🟢 À gauche : des personnes qui marchent, se reposent sur un banc, ou profitent du bord du lac — cela représente l’usage libre de l’espace public.
🔴 À droite : une terrasse de café, un serveur, un panneau publicitaire — cela montre les activités qui nécessitent une autorisation ou une concession.
La loi genevoise sur le domaine public (LDPu) précise assez clairement ce qui est permis et ce qui est interdit. Voici les principaux points à retenir 👇
🚫 Ce qui dépasse l’usage commun
- Constructions ou installations : on ne peut pas ériger de structures permanentes ou temporaires sur l’espace public sans autorisation (art. 13).

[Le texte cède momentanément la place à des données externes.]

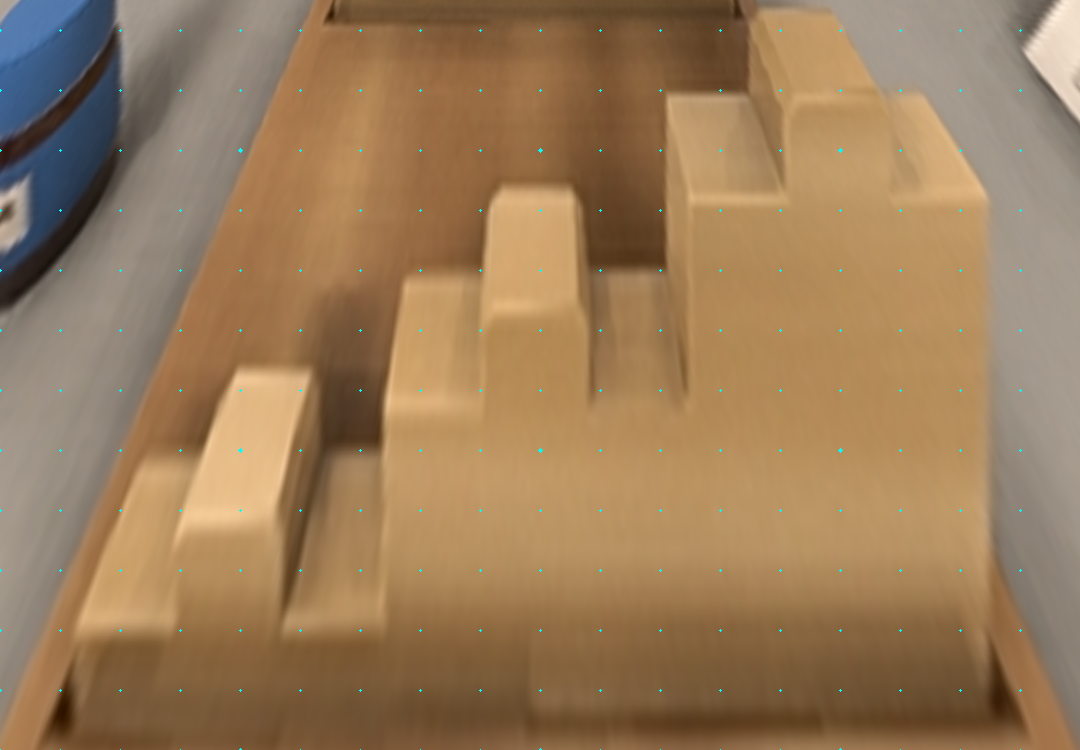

- Utilisation industrielle ou commerciale : toute exploitation du domaine public à des fins économiques (par ex. terrasse de café, stand de vente, publicité) nécessite une permission ou une concession (art. 13–16).
- Occupation privative : occuper une partie de l’espace public au-delà de l’usage normal (par ex. bloquer une rue, privatiser un espace) est interdit sans autorisation.
⚖️ Règles d’autorisation
- Permissions : accordées par l’autorité cantonale ou communale qui administre le domaine public (art. 15). Elles sont précaires et peuvent être retirées sans indemnité si l’intérêt général l’exige (art. 19).
- Concessions : octroyées par le Conseil d’État ou le Grand Conseil si elles dépassent 25 ans (art. 16). Elles peuvent être révoquées en cas de non-respect des conditions (art. 21).
❌ Autres interdictions
- Non-transmissibilité : une permission ou concession ne peut pas être transférée sans accord explicite (art. 18).
- Refus en cas de manquement : une nouvelle autorisation peut être refusée si le demandeur n’a pas respecté les règles précédentes (art. 20).
- Non-respect des droits d’autrui : l’usage commun doit se faire dans le respect des autres usagers (art. 12).
👉 En résumé : on peut utiliser l’espace public librement tant que cela reste dans l’usage commun (se promener, se reposer, circuler). Mais dès qu’il s’agit d’installer quelque chose, de vendre, de faire de la publicité ou d’occuper l’espace de manière privative, il faut une permission ou une concession.
La loi genevoise sur le domaine public (LDPu) précise assez clairement ce qui est permis et ce qui est interdit. Voici les principaux points à retenir 👇
🚫 Ce qui dépasse l’usage commun
- Constructions ou installations : on ne peut pas ériger de structures permanentes ou temporaires sur l’espace public sans autorisation (art. 13).
- Utilisation industrielle ou commerciale : toute exploitation du domaine public à des fins économiques (par ex. terrasse de café, stand de vente, publicité) nécessite une permission ou une concession (art. 13–16).
- Occupation privative : occuper une partie de l’espace public au-delà de l’usage normal (par ex. bloquer une rue, privatiser un espace) est interdit sans autorisation.
⚖️ Règles d’autorisation
- Permissions : accordées par l’autorité cantonale ou communale qui administre le domaine public (art. 15). Elles sont précaires et peuvent être retirées sans indemnité si l’intérêt général l’exige (art. 19).
- Concessions : octroyées par le Conseil d’État ou le Grand Conseil si elles dépassent 25 ans (art. 16). Elles peuvent être révoquées en cas de non-respect des conditions (art. 21).
❌ Autres interdictions
- Non-transmissibilité : une permission ou concession ne peut pas être transférée sans accord explicite (art. 18).
- Refus en cas de manquement : une nouvelle autorisation peut être refusée si le demandeur n’a pas respecté les règles précédentes (art. 20).
- Non-respect des droits d’autrui : l’usage commun doit se faire dans le respect des autres usagers (art. 12).
👉 En résumé : on peut utiliser l’espace public librement tant que cela reste dans l’usage commun (se promener, se reposer, circuler). Mais dès qu’il s’agit d’installer quelque chose, de vendre, de faire de la publicité ou d’occuper l’espace de manière privative, il faut une permission ou une concession.